Camionista: contaminatore inconsapevole?

Lo spargimento di percolato su strada pubblica integra un illecito penale qualora l’autore del fatto sia stato a conoscenza del cattivo funzionamento del mezzo che l’ha causato.

L’autista di un camion che non ha evitato lo spargimento e l’imbrattamento di pericolato fuoriuscito dal mezzo stesso, risulta colpevole perché avrebbe dovuto essere a conoscenza del cattivo funzionamento del camion, reso evidente e facilmente percepibile. Questo quanto statuito dalla Cassazione con la sentenza n. 7237 del 14 febbraio del 2014 in materia di reati ambientali. Il caso.
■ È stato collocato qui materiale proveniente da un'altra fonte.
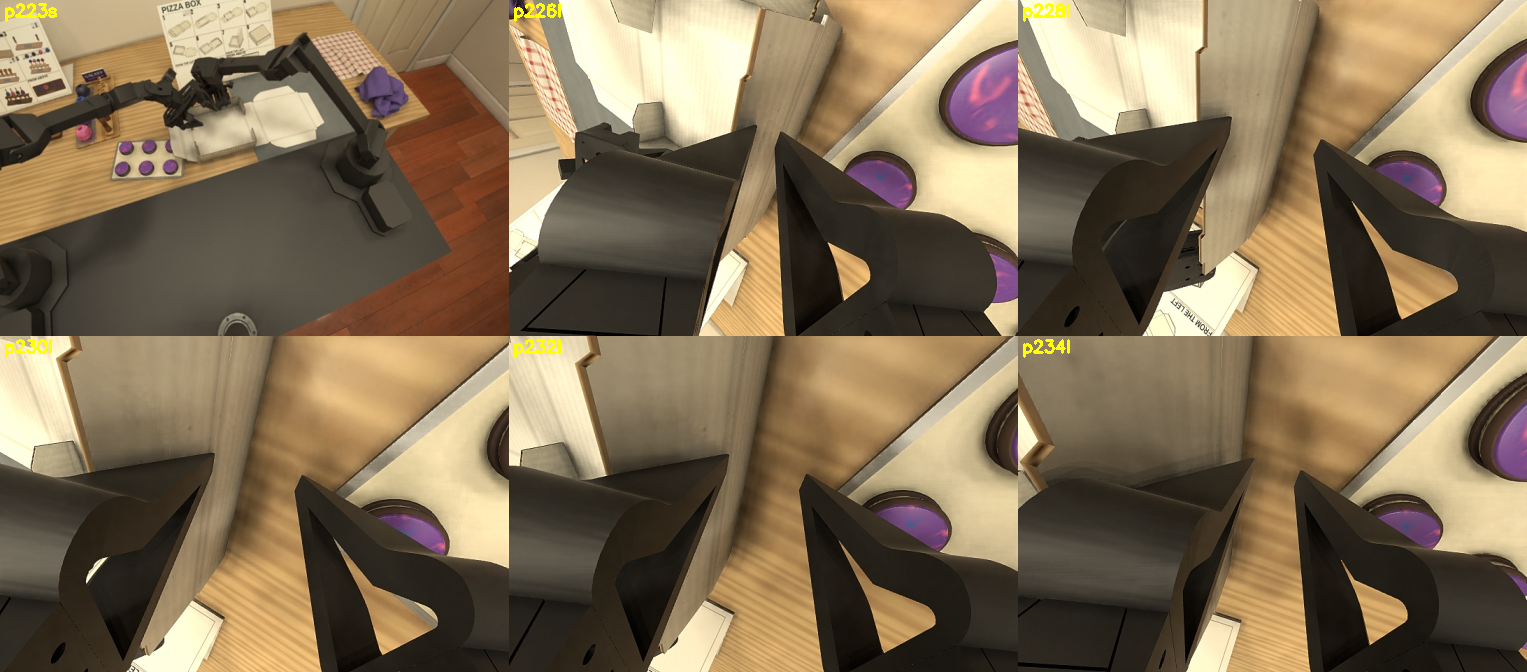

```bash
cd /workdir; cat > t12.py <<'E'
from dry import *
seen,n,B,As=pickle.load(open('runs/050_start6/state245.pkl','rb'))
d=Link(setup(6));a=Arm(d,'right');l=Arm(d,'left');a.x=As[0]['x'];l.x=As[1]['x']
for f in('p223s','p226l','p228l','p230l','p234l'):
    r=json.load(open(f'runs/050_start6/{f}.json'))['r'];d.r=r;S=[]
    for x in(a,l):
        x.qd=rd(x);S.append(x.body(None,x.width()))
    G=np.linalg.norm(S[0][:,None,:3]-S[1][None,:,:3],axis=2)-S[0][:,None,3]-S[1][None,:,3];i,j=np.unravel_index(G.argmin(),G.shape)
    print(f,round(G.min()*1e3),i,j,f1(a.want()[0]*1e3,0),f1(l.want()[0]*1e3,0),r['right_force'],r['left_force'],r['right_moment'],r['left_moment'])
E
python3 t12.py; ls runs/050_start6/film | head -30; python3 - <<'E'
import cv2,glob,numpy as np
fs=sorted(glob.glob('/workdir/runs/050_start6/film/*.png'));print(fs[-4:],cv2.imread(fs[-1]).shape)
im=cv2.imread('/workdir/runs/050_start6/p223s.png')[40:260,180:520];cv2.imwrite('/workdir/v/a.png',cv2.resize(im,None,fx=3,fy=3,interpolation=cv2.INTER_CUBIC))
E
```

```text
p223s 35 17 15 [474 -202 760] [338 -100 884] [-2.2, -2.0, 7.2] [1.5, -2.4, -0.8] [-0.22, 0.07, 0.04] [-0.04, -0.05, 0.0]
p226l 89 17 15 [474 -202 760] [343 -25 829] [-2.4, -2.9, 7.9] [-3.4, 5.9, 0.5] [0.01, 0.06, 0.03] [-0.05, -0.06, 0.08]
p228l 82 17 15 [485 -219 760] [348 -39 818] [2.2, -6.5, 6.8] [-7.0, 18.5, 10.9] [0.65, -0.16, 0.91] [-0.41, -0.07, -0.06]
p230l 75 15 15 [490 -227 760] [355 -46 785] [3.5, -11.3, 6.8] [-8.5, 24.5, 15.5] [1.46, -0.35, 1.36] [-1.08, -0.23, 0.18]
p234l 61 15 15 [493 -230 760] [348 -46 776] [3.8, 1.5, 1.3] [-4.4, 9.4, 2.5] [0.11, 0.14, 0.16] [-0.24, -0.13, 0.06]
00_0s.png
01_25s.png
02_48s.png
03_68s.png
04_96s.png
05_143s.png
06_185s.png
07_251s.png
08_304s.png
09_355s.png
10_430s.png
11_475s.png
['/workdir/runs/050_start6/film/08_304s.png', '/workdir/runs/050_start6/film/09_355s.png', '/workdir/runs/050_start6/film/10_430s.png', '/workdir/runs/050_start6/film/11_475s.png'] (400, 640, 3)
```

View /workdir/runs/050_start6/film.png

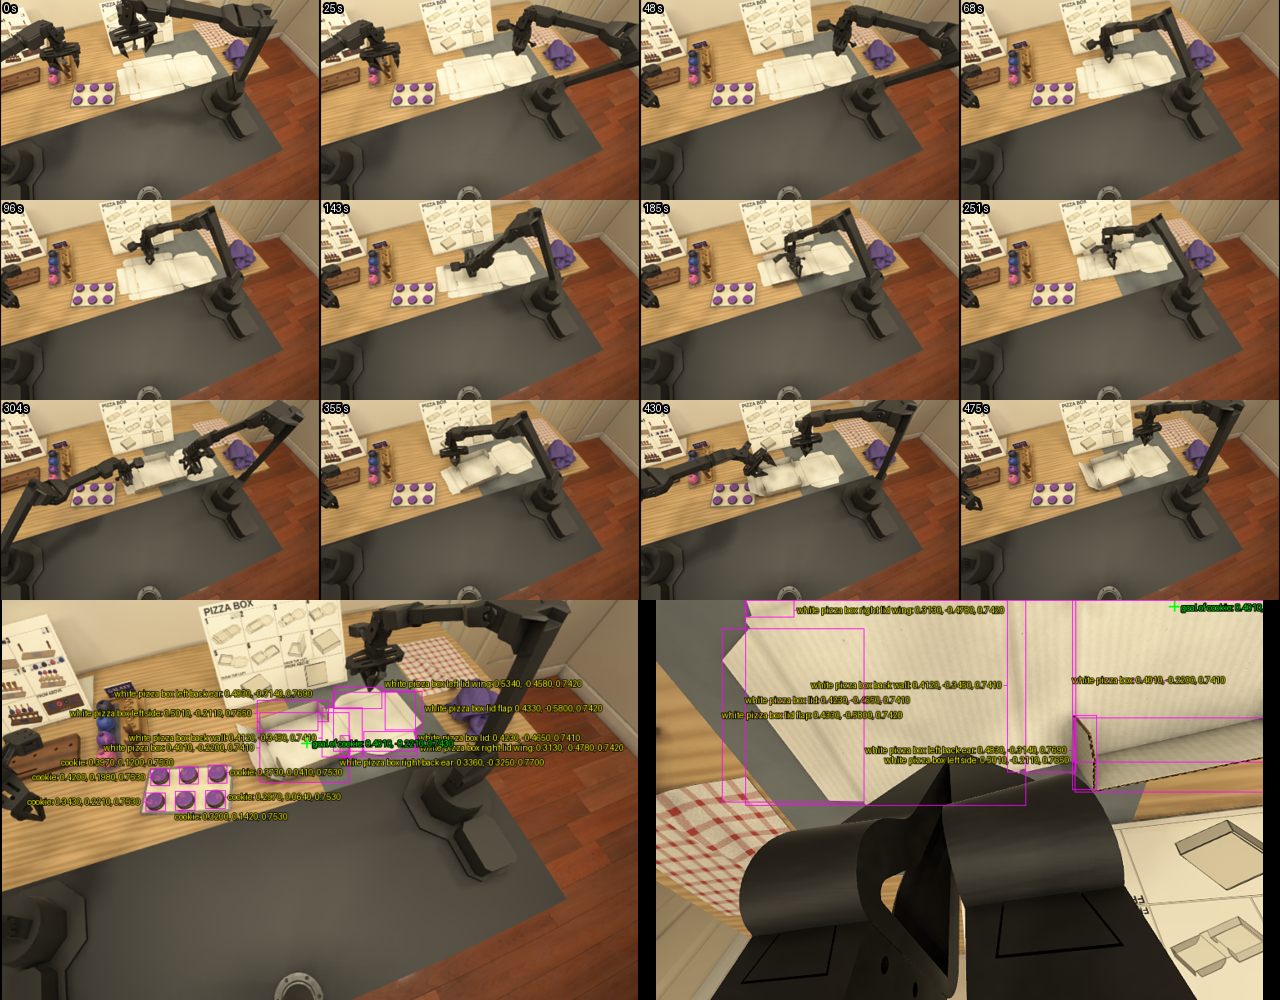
L’autista di un auto compattatore con semirimorchio viene condannato per violazione dell’art. 674 c.p. Getto pericoloso di cose non essendosi adoperato per evitare lo spargimento ed imbrattamento di pericolato lungo la pubblica strada. L’imputato ricorre in Cassazione chiedendo l’annullamento della sentenza. L’uomo contesta in primo luogo la non corretta applicazione dell’art. 674 c.p. che difetterebbe dell’elemento soggettivo, in quanto non ci sarebbe stato il cosciente e volontario lancio o versamento di cose. In secondo luogo lamenta l’assenza di evidenti anomalie nel camion che sembrava in ottimo stato, ed infine lamenta l’insussistenza del reato per mancata violazione della normativa ambientale. Un malfunzionamento evidente. I giudici di legittimità ritengono che il ricorso sia inammissibile e ammettono la sussistenza del reato, perché consiste nella condotta di chi getta o versa cose atte a offendere o imbrattare o molestare persone, in luogo di pubblico transito o in luogo privato ma di comune o di altrui uso, senza che sia necessario ad integrare l’illecito la circostanza che il rigetto o il versamento siano effettuati in violazione della normativa ambientale. In secondo luogo la Cassazione conferma la condanna disposta dal giudice di merito, ritenendo logica e coerente la ricostruzione dei fatti nei precedenti gradi di giudizio. Ammette dunque la responsabilità del camionista, che avrebbe dovuto essere a conoscenza del cattivo stato di funzionamento del camion, perché reso evidente dalla fuoriuscita del percolato lungo la strada, scia percepita con evidenza dai carabinieri che avevano proceduto all’accertamento e, dunque, facilmente percepibile anche dall’autista del mezzo.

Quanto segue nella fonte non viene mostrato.